Ultrafast laser-induced coherent spin dynamics in ferromagnetic Ga1-xMnxAs/GaAs structures

Ultrafast pump-probe magneto-optical spectroscopy is used to study coherent spin dynamics in ferromagnetic semiconductor Ga1-xMnxAs systems at excitation photon energies E-ph both above and below the band gap E-g of GaAs. Above E-g, the temporal Kerr rotation signal is found to be strongly dependent on pump photon polarization. This polarization dependence, persisting to room temperature, is attributed to spins of electrons photoexcited to the conduction band, and disappears for E-ph < E-g.
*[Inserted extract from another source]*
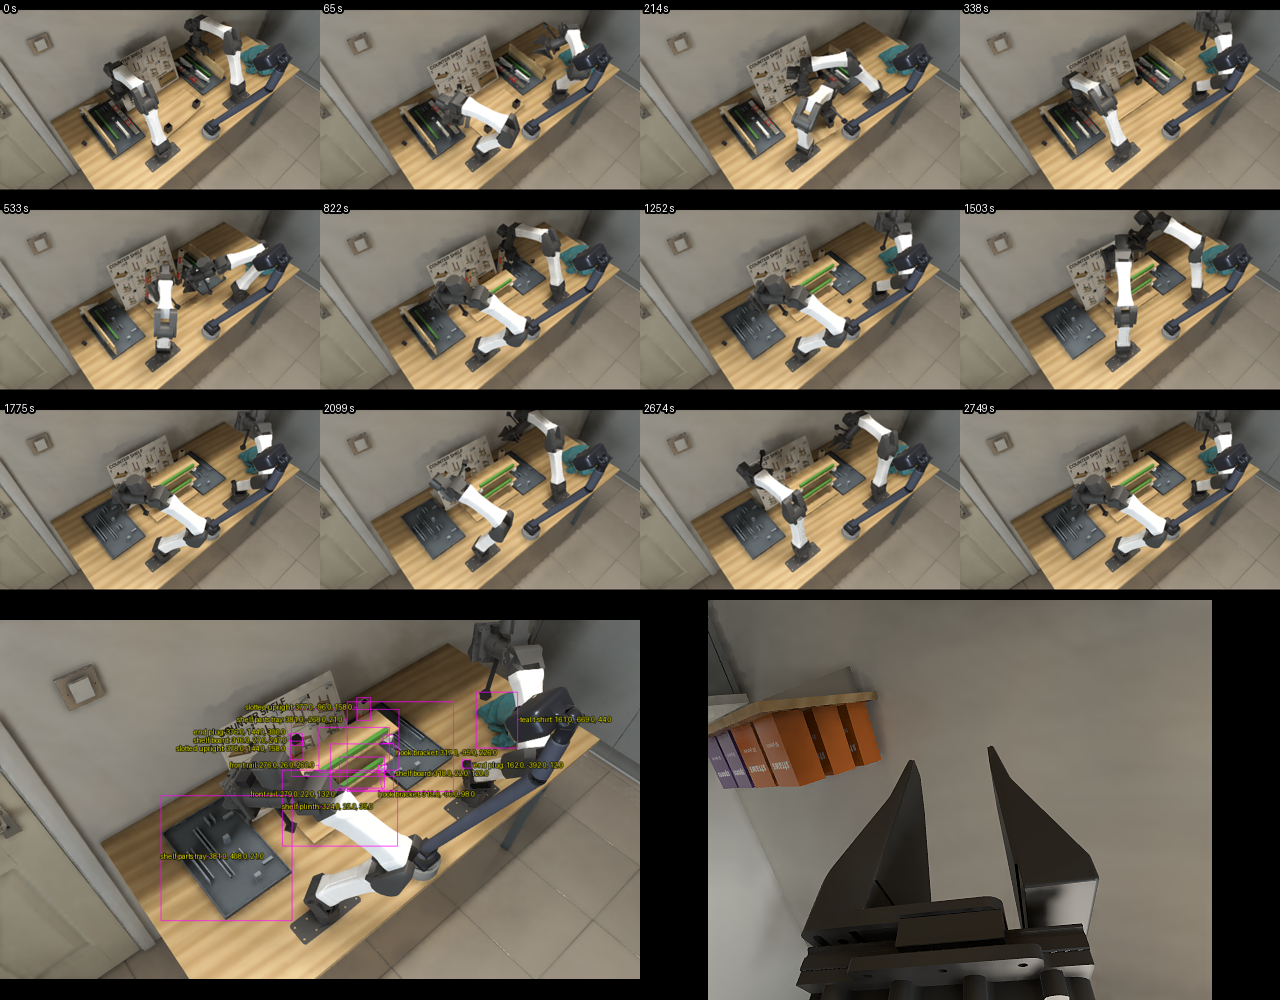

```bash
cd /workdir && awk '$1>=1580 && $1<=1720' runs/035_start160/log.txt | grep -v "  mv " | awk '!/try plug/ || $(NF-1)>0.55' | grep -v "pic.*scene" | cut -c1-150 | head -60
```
Below the Curie temperature T-C of the Ga1-xMnxAs samples, the temporal Kerr rotation acquires an additional oscillatory component with a period of the order of 100 ps, attributed to the precession of the ferromagnetically coupled Mn spins. This precession is observed for excitation both above and below E-g, regardless of the pump polarization states. The detailed characteristics of this ferromagnetic precession are discussed in terms of the Landau-Lifshitz-Gilbert model. In discussing the observed results, special attention is given to the process of the magnetization precession due to excitation of the pump, to its dependence on the pump intensity, and ambient temperature, and to the relationship between the damping of the magnetization precession and the defects characteristic of ferromagnetic GaMnAs.